Mélange d’ironie, de tristesse et de tendresse « A prairie … » suit l’émission dans son déroulement naturel et bonhomme. Même le contingent le plus radical, la mort d’un artiste dans sa loge, est avalé, assimilé par la nécessité vitale pour le spectacle de continuer.

Et de continuer sur 4 espaces qui se mélangent avec une harmonie qui touche à l’enchantement. Sur scène des sœurs chanteuses d’airs désuets comme leurs illusions, des cow-boys à la voix râpeuse et aux blagues idiotes, des joueurs de banjo, un bruiteur, une débutante aux idées suicidaires.

En coulisses, un privé parodique, une sandwhicheuse amoureuse et une assistante enceinte. Dans la salle un public invisible mais ravi. Dans la loge le promoteur texan qui a racheté le Fitzgerald pour en faire, comme dans « La dernière séance » d’Eddy Mitchell un parking.

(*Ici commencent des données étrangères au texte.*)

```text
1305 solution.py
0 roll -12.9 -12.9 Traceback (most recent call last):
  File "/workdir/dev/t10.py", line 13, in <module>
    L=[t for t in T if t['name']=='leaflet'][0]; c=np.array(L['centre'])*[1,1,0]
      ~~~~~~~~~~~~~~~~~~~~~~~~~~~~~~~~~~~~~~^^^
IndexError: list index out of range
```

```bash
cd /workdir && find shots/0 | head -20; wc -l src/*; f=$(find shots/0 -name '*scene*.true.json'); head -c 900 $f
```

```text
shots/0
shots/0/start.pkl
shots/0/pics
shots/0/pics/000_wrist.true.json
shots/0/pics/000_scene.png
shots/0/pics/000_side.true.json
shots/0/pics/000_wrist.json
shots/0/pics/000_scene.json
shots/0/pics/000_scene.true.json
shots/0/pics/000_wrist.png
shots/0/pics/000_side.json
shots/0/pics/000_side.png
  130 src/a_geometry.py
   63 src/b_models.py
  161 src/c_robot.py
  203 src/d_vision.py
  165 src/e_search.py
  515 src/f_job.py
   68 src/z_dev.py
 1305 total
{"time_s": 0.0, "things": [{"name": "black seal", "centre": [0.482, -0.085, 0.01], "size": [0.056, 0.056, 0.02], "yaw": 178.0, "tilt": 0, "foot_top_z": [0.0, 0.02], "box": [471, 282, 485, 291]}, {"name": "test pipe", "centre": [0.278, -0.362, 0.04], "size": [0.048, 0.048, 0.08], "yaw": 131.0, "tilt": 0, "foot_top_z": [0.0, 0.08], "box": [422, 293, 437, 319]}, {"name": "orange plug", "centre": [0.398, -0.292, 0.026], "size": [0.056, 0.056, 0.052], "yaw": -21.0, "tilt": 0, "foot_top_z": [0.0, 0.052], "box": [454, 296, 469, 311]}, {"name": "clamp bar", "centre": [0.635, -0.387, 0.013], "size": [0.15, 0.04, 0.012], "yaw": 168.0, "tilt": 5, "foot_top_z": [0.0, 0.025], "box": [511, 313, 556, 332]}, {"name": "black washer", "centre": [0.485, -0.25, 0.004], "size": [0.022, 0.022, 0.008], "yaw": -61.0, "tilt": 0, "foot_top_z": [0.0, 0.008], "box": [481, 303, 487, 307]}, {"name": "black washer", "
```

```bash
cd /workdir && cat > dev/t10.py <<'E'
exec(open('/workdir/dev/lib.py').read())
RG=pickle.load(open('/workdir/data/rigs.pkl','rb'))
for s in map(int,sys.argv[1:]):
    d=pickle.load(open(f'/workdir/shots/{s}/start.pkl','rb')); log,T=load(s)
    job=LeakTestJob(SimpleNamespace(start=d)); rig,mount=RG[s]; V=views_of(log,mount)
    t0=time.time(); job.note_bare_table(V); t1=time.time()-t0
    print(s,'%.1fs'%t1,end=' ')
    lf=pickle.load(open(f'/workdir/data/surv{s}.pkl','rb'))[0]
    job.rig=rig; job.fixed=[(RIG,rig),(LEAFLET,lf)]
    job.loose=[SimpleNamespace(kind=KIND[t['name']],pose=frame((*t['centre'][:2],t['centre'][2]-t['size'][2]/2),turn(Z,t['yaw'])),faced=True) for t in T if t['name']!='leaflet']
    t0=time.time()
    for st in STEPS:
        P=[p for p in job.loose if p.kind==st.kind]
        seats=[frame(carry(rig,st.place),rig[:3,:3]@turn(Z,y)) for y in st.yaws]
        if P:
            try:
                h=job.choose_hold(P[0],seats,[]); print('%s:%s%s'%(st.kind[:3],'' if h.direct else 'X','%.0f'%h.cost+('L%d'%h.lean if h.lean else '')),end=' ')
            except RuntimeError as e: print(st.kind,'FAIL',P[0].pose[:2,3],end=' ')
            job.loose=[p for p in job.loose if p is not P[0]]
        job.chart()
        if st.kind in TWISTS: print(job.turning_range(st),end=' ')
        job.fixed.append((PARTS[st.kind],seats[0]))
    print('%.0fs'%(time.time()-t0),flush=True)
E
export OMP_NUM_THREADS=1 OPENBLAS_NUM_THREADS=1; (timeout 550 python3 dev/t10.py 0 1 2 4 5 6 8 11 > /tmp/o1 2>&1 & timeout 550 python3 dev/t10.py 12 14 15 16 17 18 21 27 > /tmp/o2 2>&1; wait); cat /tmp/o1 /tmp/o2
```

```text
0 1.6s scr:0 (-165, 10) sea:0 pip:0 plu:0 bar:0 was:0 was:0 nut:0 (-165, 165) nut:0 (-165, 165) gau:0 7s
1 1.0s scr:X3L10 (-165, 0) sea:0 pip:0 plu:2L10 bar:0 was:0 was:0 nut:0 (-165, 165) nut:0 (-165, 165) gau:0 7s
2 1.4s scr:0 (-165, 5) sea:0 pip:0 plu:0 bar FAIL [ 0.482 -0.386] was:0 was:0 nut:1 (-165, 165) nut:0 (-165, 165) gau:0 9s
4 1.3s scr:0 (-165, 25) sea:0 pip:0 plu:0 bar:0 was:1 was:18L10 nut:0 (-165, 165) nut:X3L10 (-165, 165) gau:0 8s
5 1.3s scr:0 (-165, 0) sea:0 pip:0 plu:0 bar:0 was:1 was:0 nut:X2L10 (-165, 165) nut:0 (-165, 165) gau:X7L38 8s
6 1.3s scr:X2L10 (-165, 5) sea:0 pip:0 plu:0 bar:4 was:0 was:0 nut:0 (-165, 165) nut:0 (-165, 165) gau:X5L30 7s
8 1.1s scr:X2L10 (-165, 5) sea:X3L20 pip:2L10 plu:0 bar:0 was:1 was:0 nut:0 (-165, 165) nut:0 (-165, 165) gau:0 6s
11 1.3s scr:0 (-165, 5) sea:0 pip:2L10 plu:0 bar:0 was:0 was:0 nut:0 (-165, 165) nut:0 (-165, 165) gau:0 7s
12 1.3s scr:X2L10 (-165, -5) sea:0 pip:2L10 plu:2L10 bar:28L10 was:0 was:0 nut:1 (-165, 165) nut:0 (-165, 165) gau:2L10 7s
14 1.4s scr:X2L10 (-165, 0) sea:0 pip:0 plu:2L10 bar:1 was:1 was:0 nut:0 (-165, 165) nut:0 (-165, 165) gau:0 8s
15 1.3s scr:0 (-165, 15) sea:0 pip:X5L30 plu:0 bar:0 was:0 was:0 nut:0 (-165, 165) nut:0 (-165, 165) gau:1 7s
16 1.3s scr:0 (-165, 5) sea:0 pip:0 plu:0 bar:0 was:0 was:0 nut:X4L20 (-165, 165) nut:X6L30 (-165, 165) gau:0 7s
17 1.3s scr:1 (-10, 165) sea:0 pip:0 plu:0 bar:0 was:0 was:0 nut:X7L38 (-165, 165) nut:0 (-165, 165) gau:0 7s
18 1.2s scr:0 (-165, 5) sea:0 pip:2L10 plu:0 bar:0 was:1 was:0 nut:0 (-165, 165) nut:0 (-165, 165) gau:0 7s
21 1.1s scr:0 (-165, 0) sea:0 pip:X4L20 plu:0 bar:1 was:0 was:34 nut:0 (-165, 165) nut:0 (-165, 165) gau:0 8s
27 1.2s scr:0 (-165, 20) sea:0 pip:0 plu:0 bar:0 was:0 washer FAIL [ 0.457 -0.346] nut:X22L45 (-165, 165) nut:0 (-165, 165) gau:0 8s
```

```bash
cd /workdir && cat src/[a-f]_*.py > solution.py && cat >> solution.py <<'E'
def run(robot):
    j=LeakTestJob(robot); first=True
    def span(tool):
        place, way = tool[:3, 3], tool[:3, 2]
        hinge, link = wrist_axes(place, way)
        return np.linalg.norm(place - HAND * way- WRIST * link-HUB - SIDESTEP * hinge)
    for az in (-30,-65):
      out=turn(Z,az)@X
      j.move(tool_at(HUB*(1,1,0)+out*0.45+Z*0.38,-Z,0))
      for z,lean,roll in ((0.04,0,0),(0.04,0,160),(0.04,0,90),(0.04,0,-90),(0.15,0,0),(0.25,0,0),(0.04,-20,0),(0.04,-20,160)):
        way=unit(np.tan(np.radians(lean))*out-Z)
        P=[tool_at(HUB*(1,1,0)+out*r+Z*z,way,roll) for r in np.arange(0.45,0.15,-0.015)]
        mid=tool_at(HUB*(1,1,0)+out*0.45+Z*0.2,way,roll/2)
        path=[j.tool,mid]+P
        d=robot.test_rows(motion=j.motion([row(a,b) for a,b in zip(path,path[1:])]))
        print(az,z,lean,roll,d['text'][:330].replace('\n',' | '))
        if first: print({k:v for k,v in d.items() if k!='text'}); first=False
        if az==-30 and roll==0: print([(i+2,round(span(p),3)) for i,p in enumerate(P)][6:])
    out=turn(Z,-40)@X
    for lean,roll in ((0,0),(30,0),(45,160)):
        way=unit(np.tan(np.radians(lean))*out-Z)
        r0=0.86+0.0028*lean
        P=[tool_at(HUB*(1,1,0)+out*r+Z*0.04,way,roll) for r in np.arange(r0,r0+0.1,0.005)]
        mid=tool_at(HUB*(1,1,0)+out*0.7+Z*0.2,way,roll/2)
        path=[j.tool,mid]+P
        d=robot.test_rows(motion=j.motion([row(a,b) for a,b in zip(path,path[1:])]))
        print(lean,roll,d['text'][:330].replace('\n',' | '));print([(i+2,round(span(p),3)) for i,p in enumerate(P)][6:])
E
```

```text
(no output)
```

Sur ces têtes rassemblées, par hasard ou par nécessité, flotte une présence mystérieuse. Celle d’une belle jeune femme au trench-coat blanc dont la gravité, à laquelle il est impossible d’échapper, rappelle celle de Maria Casares, chargée elle aussi, dans l’ « Orphée » de Cocteau de conduire l’élu du jour vers sa dernière demeure.

Cet ultime spectacle n’est pas un testament mais un cadeau offert par un cinéaste qui sait que les improvisations, les imperfections, les à-peu-près font partie de la vie et des spectacles.

Il est aussi une mise en garde à l’égard d’un monde, celui de la finance, qui menace les endroits où règnent désordre, désinvolture et création non planifiée.

Il est surtout une formidable ode à la générosité, ce don de soi et de son talent afin de permettre à d’autres d’être heureux malgré la mort qui rôde, malgré les années qui passent, malgré les rêves qui s’estompent 

Mission accomplie, Monsieur Altman, vous pouvez rejoindre votre confrère Huston, qui lui aussi, avait su, dans son dernier film « Dubliners », rendre la profondeur des liens qui unissent la vie à la mort. (m.c.a)

(*) cette émission, dans la réalité, continue d’exister et elle est toujours animé par l’humoriste Garrison Keillor, celui-là même qui dans le « New York Times » avait violemment critiqué l’ “American vertigo” de Bernard-Henri Levy.